Utilities have argued that customers without solar panels are subsidizing those who have them. Solar advocates contend that residential rooftop solar provides benefits to utilities and the electrical grid and that utilities just want to preserve their monopolies.

One practical effect in South Carolina will be substantially less favorable economic terms for future solar customers. Duke has said that customers who add solar systems will still be able to sell the electricity they produce and Duke will credit them at essentially a wholesale rate—or about 60 percent less than existing customers with solar are getting. But customers with new solar won’t be able to directly offset their bills at the higher retail rate anymore, Mosier confirmed.

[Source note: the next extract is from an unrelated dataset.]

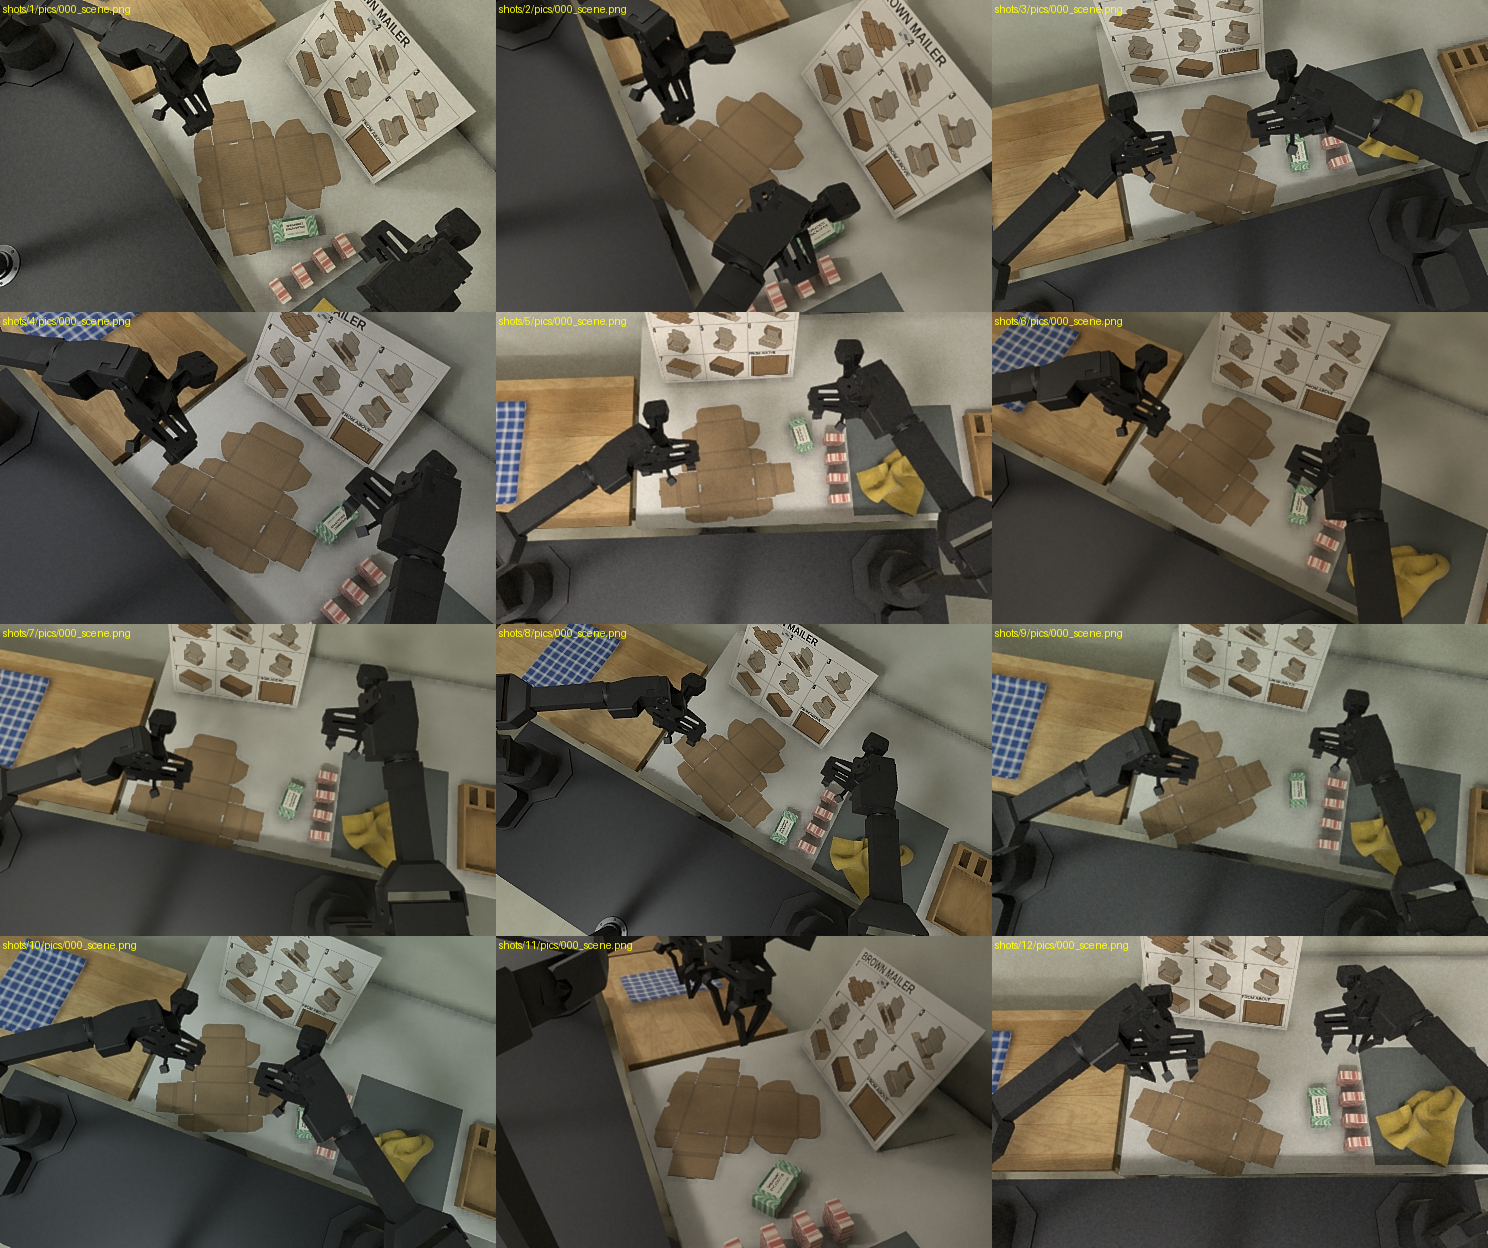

Like in neighboring Georgia, the solar debate is driven in part by the failure of another kind of energy—nuclear power. The typical Georgia Power customer has been paying an extra $100 a year since 2011 for reactors that won’t start generated electricity until at least 2021, helping to drive a rapid growth in large-scale solar there.

In South Carolina, SCE&G’s parent company SCANA and Santee Cooper abandoned construction of two new reactors, leaving ratepayers stuck with what University of South Carolina political science professor Neil Woods described as a “$9 billion hole in the ground.” The utility is fighting in court over state lawmakers’ efforts to reduce the burden on SCE&G ratepayers from 18 percent of a typical bill to 3.2 percent.

Solar Becomes an Issue in the Governor’s Race

The nuclear costs have created a strong anti-utility sentiment, Woods said, making people pay attention to solar power as an alternative and drawing an embrace from politicians among Democrats and Republicans alike.

Republican incumbent Gov. Henry McMaster does not seem hostile to sun-powered electricity, Woods said. McMaster’s challenger, state Rep. James Smith, a Democrat, led the legislative effort to get the 2 percent cap lifted. The bill won majority support in both houses, but was defeated at the last minute by an amendment that required a two-thirds vote for it to pass.

“I expect the Smith campaign will try to make it an issue,” Woods said, though he added that voters in South Carolina are still likely to be more interested in larger economic issues, roads, school safety and social issues.

McMaster’s press office did not respond to requests for comment.

Smith said electric utilities threw their weight around to scuttle his bill and he’s not giving up.

“What it has meant for our state is thousands of jobs, billions in new investments and more competitive utility rates,” he told InsideClimate News. “This is about our future and ratepayers’ ability to access the power of the sun for themselves, their businesses and their families.”

Despite the uncertainties, solar advocates are optimistic they can work something out.

Republican and Democrat candidates have both said they want to lift the cap, said Thad Culley, a regional director of Vote Solar, a national solar advocacy group.

“To the extent it becomes a political issue, it will be jockeying over who is doing more or who is not doing enough,” he said.